Todos esses significados e representações são partilhados socialmente porque estão, de algum modo, convencionalizados, sendo eles mesmos direcionadores de nossos comportamentos, constituindo, também, parte dos conhecimentos prévios que possuímos enquanto seres sociais. Dentro dessa perspectiva, temos a linguagem, enquanto meio de ação social, pois, de acordo com o que vimos até o presente momento, é ela, a linguagem, que nos projeta dentro de um determinado ambiente interacional que nos situa enquanto indivíduos integrantes e atuantes dentro deste ambiente.

As atividades discursivas em que estamos situados são tomadas, como na visão de Goffman, como enquadres nos quais nossos papéis sociais são validados e nossas identidades são expostas ou reveladas ou mesmo criadas para estarem em consonância com tal enquadre.

A transformação de nossas experiências em histórias e o modo como as verbalizamos representam uma maneira de nos apresentarmos aos nossos interlocutores, de nos reinventarmos e ajustar aspectos de nossa personalidade. Estamos continuamente nos situando e nos reposicionando, nos definindo e nos redefinindo por meio de palavras. Schiffrin assevera ainda que contar uma história é um processo que permeia nossos modos de falar, agir e de estarmos no mundo.

Assim como a história é dinâmica, visto que é transformada e construída pelo tempo bem como por aspectos socio-culturais, assim também somos nós, integrantes desse processo; ainda que involuntariamente. A cada dia, e de diferentes maneiras, somos convocados a fazer parte de tal processo. Portanto, para nos inserimos na história enquanto agentes participativos de nosso tempo, é necessário reivindicar nosso lugar a fim de estarmos interagindo em um mundo que se mostra em constante evolução, heterogêneo e plural e, para que assim se faça, a linguagem é o meio mais eficiente.

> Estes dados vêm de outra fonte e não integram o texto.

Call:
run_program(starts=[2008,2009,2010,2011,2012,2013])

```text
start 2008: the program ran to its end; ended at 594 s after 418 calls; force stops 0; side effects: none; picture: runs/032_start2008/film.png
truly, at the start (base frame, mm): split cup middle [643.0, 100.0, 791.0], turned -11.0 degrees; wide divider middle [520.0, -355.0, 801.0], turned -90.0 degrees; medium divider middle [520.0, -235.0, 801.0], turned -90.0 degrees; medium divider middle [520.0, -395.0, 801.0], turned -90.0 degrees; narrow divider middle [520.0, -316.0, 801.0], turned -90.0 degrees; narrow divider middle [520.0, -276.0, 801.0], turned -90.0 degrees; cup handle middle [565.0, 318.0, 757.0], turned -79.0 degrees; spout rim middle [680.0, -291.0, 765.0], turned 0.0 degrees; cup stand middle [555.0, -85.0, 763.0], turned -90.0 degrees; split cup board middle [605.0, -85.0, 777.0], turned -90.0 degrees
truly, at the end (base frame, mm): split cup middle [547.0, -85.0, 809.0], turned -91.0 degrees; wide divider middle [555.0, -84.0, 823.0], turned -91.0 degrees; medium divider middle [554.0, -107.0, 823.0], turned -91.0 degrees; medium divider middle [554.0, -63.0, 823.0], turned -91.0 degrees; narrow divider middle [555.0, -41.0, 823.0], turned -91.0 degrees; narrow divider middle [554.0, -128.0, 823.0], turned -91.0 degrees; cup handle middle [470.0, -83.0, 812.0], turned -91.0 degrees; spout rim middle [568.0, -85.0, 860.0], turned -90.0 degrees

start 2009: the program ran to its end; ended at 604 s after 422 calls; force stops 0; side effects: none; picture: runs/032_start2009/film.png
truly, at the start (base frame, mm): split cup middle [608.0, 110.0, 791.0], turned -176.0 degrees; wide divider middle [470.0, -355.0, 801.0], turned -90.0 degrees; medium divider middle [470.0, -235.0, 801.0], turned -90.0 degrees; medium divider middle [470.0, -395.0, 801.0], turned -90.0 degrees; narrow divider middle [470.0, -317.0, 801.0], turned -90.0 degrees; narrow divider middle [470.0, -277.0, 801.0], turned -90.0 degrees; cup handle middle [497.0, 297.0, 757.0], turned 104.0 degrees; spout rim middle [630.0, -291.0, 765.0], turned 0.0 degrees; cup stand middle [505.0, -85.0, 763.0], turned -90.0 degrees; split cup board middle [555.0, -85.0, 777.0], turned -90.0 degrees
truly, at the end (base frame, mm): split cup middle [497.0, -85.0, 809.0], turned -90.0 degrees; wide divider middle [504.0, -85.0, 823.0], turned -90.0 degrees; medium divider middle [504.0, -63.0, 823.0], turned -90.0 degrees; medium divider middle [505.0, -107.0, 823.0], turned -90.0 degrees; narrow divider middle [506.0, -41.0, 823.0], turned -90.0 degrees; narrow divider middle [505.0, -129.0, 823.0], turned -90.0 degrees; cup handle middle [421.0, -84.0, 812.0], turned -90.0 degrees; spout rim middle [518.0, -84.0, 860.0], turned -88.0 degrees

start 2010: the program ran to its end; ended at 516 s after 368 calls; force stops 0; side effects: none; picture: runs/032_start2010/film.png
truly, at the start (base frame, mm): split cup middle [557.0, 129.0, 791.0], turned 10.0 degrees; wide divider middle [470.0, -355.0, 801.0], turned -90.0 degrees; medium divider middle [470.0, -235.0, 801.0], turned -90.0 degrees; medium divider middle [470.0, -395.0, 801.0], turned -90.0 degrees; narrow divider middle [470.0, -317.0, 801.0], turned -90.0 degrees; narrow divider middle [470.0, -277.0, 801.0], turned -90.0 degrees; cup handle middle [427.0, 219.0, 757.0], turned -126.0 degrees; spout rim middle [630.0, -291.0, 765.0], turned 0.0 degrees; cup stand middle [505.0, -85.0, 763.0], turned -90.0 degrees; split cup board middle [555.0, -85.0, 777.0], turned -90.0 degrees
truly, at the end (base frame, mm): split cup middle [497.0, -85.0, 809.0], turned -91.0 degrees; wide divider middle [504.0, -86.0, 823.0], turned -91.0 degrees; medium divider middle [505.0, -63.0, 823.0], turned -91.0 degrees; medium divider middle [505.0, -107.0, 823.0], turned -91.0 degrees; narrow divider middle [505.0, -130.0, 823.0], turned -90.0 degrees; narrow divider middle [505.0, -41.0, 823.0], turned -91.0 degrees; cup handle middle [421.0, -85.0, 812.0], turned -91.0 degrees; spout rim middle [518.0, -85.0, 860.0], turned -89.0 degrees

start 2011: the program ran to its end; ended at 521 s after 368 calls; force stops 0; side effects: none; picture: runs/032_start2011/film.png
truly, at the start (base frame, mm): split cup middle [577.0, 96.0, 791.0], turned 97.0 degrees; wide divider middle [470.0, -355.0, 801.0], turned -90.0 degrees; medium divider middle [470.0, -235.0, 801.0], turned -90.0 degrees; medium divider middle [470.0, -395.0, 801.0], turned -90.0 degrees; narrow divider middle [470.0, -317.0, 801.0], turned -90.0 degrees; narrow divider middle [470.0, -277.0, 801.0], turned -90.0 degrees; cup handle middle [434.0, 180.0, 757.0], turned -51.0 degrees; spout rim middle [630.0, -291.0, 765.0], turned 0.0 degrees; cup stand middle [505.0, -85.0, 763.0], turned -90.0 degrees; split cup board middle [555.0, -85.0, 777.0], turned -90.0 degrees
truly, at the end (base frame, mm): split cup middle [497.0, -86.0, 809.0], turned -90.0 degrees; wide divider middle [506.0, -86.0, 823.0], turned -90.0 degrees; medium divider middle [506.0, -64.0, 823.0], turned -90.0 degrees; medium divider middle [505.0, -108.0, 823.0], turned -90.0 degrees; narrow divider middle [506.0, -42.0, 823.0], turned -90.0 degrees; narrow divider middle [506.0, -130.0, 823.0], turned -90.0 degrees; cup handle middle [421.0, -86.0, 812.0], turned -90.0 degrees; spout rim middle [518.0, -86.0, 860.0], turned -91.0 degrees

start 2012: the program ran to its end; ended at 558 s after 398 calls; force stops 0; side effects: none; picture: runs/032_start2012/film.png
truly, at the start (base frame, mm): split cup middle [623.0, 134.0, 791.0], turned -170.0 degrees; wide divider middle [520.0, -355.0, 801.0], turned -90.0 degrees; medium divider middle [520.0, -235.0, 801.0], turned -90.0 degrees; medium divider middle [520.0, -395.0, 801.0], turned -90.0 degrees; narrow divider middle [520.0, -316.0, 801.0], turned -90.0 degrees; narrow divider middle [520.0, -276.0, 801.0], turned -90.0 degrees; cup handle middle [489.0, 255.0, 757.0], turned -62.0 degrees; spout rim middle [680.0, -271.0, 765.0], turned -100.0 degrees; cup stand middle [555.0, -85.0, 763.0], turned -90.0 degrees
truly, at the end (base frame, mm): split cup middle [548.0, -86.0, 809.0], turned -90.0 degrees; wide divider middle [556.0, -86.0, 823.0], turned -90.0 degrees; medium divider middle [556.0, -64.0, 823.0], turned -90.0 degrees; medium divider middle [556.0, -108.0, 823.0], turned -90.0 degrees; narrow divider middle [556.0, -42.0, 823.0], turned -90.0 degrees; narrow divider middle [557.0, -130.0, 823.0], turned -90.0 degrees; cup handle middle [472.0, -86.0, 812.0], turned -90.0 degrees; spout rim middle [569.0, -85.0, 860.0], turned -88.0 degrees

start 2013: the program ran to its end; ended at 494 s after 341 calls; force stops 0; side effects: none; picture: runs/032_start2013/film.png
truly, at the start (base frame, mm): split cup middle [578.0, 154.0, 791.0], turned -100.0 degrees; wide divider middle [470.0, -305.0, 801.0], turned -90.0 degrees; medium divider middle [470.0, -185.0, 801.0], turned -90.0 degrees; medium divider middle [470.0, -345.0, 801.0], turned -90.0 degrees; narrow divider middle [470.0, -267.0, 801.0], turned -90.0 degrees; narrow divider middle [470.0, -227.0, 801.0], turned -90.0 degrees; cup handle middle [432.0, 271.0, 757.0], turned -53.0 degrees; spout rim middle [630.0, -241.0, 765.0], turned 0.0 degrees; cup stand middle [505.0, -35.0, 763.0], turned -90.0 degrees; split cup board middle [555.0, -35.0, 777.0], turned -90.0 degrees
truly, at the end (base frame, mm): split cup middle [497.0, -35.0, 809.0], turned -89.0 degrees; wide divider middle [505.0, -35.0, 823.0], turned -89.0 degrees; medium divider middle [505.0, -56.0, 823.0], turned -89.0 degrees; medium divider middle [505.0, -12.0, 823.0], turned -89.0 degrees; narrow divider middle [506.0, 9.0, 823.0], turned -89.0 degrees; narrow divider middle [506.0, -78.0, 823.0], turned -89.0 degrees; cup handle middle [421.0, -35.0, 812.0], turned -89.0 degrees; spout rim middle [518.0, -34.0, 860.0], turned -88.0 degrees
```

Deste modo, consideramos o estudo da narrativa no mínimo intrigante por sua abrangência e sua relação com as diversas áreas do conhecimento, fornecendo subsídios tanto para uma pesquisa a nível micro, sobre a construção da identidade individual e de grupo, quanto a nível macro em torno do tema construção da identidade social. Encerramos com a concepção apresentada pelo estudioso francês Ricoeur (1983), que assim descreve a função da narrativa:

[...] são elas que nos permitem tecer inteligibilidade e ordenação espaço-temporal na profusão de acasos e contingências que caracterizam a experiência, dando-lhes a ideia de completude. Teríamos, segundo o pensador francês, um fascínio pela criação de um tempo retilíneo, que nos faz, de certa forma, experimentar a ideia de controle sobre os acasos desordenados da existência e da nossa experiência de identidade e alteridade. (RICOEUR apud BASTOS, FABRÍCIO, 2009,p.46).